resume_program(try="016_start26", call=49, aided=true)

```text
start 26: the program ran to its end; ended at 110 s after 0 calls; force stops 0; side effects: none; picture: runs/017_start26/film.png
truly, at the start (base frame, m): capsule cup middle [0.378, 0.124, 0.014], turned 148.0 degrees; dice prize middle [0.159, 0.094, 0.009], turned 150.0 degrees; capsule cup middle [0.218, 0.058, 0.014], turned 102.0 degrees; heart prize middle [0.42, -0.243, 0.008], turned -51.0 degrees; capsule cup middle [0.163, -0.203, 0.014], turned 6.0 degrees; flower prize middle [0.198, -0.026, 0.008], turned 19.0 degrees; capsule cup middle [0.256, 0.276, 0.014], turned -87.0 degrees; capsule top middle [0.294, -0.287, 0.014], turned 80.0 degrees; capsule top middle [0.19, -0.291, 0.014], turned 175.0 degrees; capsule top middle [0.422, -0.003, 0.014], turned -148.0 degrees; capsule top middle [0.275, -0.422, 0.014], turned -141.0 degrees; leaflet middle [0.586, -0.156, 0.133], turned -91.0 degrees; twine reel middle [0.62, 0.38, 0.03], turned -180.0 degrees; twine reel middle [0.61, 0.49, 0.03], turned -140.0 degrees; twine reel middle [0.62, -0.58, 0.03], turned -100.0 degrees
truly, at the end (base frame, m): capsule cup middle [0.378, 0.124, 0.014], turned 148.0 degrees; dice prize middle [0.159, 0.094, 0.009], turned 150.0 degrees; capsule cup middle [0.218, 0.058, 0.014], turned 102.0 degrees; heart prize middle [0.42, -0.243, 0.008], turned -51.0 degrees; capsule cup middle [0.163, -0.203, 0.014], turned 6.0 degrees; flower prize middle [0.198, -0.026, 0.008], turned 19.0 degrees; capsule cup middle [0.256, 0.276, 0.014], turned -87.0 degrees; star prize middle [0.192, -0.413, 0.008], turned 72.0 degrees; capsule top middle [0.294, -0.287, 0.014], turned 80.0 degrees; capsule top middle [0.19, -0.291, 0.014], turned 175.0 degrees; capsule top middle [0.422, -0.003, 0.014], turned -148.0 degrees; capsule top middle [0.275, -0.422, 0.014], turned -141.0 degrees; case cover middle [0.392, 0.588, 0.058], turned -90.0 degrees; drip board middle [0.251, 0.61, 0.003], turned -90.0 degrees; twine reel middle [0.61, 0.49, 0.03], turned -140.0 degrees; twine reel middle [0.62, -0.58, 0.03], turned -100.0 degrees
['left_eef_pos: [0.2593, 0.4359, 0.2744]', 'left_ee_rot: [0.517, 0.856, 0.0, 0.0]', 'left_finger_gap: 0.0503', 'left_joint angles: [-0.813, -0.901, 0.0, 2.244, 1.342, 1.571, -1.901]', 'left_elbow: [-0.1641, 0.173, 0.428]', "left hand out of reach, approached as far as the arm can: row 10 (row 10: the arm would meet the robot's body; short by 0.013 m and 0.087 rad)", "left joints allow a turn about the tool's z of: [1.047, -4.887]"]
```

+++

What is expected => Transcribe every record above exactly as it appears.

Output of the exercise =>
resume_program(try="016_start26", call=49, aided=true)

```text
start 26: the program ran to its end; ended at 110 s after 0 calls; force stops 0; side effects: none; picture: runs/017_start26/film.png
truly, at the start (base frame, m): capsule cup middle [0.378, 0.124, 0.014], turned 148.0 degrees; dice prize middle [0.159, 0.094, 0.009], turned 150.0 degrees; capsule cup middle [0.218, 0.058, 0.014], turned 102.0 degrees; heart prize middle [0.42, -0.243, 0.008], turned -51.0 degrees; capsule cup middle [0.163, -0.203, 0.014], turned 6.0 degrees; flower prize middle [0.198, -0.026, 0.008], turned 19.0 degrees; capsule cup middle [0.256, 0.276, 0.014], turned -87.0 degrees; capsule top middle [0.294, -0.287, 0.014], turned 80.0 degrees; capsule top middle [0.19, -0.291, 0.014], turned 175.0 degrees; capsule top middle [0.422, -0.003, 0.014], turned -148.0 degrees; capsule top middle [0.275, -0.422, 0.014], turned -141.0 degrees; leaflet middle [0.586, -0.156, 0.133], turned -91.0 degrees; twine reel middle [0.62, 0.38, 0.03], turned -180.0 degrees; twine reel middle [0.61, 0.49, 0.03], turned -140.0 degrees; twine reel middle [0.62, -0.58, 0.03], turned -100.0 degrees
truly, at the end (base frame, m): capsule cup middle [0.378, 0.124, 0.014], turned 148.0 degrees; dice prize middle [0.159, 0.094, 0.009], turned 150.0 degrees; capsule cup middle [0.218, 0.058, 0.014], turned 102.0 degrees; heart prize middle [0.42, -0.243, 0.008], turned -51.0 degrees; capsule cup middle [0.163, -0.203, 0.014], turned 6.0 degrees; flower prize middle [0.198, -0.026, 0.008], turned 19.0 degrees; capsule cup middle [0.256, 0.276, 0.014], turned -87.0 degrees; star prize middle [0.192, -0.413, 0.008], turned 72.0 degrees; capsule top middle [0.294, -0.287, 0.014], turned 80.0 degrees; capsule top middle [0.19, -0.291, 0.014], turned 175.0 degrees; capsule top middle [0.422, -0.003, 0.014], turned -148.0 degrees; capsule top middle [0.275, -0.422, 0.014], turned -141.0 degrees; case cover middle [0.392, 0.588, 0.058], turned -90.0 degrees; drip board middle [0.251, 0.61, 0.003], turned -90.0 degrees; twine reel middle [0.61, 0.49, 0.03], turned -140.0 degrees; twine reel middle [0.62, -0.58, 0.03], turned -100.0 degrees
['left_eef_pos: [0.2593, 0.4359, 0.2744]', 'left_ee_rot: [0.517, 0.856, 0.0, 0.0]', 'left_finger_gap: 0.0503', 'left_joint angles: [-0.813, -0.901, 0.0, 2.244, 1.342, 1.571, -1.901]', 'left_elbow: [-0.1641, 0.173, 0.428]', "left hand out of reach, approached as far as the arm can: row 10 (row 10: the arm would meet the robot's body; short by 0.013 m and 0.087 rad)", "left joints allow a turn about the tool's z of: [1.047, -4.887]"]
```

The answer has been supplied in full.